Sunday 2 August 2015

* "I am a stranger on the earth..."

All of Vincent Van Gogh's paintings are important but 'Landscape in the Rain at Auvers' means the most to me.

It's a striking double canvas, slightly larger than an opened-out gatefold LP sleeve, depicting a broad country panorama being pummelled and pelted under a particularly brutal summer downpour.

Diagonal streaks of rain stripe the painting from top to bottom and much of the French wheat fields' colour has been sapped by the storm. Vincent's other late-period works glow with characteristic yellow-golds and rich greens, but this scene has surrendered to cold silvers and greys, dark blues and depressed ochres.

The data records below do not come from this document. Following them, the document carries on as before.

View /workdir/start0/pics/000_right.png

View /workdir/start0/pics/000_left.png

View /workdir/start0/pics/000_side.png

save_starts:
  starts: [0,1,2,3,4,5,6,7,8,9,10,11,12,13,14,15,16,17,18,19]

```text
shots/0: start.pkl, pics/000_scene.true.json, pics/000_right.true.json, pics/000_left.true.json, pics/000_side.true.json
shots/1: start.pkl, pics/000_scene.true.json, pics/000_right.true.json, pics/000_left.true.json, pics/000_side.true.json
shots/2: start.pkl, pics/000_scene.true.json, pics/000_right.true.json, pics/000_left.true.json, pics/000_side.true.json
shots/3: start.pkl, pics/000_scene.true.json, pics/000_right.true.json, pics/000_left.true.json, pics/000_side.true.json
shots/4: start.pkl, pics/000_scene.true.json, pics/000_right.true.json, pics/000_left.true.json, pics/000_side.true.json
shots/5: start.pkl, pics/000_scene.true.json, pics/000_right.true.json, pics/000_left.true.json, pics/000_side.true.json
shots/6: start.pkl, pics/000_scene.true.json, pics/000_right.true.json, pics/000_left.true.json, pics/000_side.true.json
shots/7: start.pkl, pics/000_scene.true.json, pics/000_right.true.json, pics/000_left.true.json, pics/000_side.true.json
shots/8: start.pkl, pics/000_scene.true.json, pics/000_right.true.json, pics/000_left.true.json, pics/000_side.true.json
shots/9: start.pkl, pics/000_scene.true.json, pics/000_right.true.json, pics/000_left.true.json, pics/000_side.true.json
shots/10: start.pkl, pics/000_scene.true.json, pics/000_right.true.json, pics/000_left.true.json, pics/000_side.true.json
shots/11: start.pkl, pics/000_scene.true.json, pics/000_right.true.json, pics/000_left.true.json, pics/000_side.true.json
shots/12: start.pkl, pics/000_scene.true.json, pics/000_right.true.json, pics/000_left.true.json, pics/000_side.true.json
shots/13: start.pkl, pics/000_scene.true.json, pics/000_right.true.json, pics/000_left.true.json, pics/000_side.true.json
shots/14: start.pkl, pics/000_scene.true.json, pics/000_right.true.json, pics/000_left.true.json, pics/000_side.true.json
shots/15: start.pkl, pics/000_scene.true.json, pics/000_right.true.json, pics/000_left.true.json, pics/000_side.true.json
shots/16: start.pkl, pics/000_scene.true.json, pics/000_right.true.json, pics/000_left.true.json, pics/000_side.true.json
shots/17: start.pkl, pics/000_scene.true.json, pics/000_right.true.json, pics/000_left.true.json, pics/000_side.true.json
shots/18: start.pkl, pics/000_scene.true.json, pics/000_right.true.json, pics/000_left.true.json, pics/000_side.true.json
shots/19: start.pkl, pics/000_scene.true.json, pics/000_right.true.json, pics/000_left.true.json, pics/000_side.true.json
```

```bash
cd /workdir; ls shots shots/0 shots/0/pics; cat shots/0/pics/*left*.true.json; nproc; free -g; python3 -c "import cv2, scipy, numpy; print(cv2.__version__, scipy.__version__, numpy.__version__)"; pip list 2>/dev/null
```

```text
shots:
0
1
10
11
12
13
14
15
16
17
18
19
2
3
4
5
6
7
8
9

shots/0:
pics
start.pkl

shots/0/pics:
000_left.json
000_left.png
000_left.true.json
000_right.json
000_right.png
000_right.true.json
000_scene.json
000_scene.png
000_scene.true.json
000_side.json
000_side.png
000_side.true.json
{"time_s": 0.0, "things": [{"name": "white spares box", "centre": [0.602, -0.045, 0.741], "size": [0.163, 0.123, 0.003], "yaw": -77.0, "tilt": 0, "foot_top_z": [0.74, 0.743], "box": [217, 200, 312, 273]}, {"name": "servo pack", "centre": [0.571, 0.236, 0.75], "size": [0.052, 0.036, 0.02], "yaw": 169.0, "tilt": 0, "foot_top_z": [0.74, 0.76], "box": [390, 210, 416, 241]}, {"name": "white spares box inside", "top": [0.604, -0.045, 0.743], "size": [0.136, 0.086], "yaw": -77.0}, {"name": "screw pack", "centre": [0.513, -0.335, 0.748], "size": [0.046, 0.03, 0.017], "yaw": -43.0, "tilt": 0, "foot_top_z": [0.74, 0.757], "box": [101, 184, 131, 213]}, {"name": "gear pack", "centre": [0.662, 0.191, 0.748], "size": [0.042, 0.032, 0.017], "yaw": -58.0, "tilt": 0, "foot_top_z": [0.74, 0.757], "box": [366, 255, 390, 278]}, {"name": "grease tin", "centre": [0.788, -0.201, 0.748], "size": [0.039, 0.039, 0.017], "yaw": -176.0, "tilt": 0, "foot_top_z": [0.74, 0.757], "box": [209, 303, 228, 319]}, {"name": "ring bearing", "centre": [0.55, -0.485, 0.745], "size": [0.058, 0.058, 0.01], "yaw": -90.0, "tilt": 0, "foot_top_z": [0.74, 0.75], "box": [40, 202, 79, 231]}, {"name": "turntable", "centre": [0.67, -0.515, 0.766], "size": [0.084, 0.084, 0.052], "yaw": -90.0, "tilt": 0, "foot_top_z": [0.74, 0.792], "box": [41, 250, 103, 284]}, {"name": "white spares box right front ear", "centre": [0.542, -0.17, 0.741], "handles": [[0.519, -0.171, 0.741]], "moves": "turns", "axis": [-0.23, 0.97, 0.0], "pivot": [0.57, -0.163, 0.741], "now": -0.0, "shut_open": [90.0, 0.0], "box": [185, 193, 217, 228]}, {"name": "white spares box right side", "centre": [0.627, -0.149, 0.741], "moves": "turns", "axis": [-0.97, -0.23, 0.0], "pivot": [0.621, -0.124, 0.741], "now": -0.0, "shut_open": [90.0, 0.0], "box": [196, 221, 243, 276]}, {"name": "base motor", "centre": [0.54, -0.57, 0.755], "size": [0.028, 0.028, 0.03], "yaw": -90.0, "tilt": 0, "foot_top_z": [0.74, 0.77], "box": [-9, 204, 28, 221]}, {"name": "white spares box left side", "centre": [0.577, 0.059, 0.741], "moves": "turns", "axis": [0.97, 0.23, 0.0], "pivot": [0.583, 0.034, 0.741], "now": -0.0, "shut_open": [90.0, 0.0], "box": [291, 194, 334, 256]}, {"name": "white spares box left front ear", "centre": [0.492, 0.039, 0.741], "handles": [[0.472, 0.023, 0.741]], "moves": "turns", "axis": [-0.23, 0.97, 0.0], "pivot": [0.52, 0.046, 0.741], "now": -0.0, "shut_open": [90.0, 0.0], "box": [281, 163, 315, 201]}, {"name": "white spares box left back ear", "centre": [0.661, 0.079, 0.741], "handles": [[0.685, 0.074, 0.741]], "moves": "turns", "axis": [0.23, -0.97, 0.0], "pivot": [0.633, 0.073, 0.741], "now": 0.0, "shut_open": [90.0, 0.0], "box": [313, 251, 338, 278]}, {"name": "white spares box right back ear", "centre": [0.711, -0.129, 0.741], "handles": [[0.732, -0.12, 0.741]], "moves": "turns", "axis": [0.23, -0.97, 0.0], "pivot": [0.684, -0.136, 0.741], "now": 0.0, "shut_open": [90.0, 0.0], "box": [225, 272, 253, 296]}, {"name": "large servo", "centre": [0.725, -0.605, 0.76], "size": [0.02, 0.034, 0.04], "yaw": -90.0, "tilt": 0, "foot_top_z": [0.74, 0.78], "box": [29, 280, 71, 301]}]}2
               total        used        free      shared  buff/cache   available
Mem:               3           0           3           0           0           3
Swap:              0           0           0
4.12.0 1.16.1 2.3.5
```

To stand face to face with the painting, now in peaceful retirement at the National Museum of Wales in Cardiff, is to square up to the artist's own tantrums. A knife has been used to slash the canvas. Thick paint has been pasted on, as if spitefully. Where some of Vincent's earlier, happier work comes bundled with concession and compromise and a nod to contemporary taste, this one does not. It's a last hurrah. It's immense. No filter.

It was hanging on the wall of Vincent's room at Café Ravoux in Auvers-sur-Oise, just north of Paris, as he lay dying from his self-inflicted gunshot wound. It was most likely completed on or slightly before 27 July 1890. Vincent died two days later aged 37, the poor, poor man.

'Landscape in the Rain at Auvers' continued to stand guard over its creator's corpse until the funeral but for unknown reasons it never went on to enter the possession of the Van Gogh family. Maybe it was squirreled away? Canvas impressions on the thick paint splashes suggest, to my untrained eye at least, that it was rolled up while still drying.

One day in the late 19th Century it came up for sale in Paris. The Davies sisters bought it, and later bequeathed it to their local gallery. The Van Gogh Museum in Amsterdam, probably scared by the broken provenance, has always distanced itself from this one. But they're fools.

This is Vincent laid bare. Forget crows. FUCK crows. What the fuck have crows got to do with anything? This is Vincent's full stop. And it's the saddest thing ever.

* The first words from Vincent's first Sunday sermon. Turnham Green, London. 29 October 1876.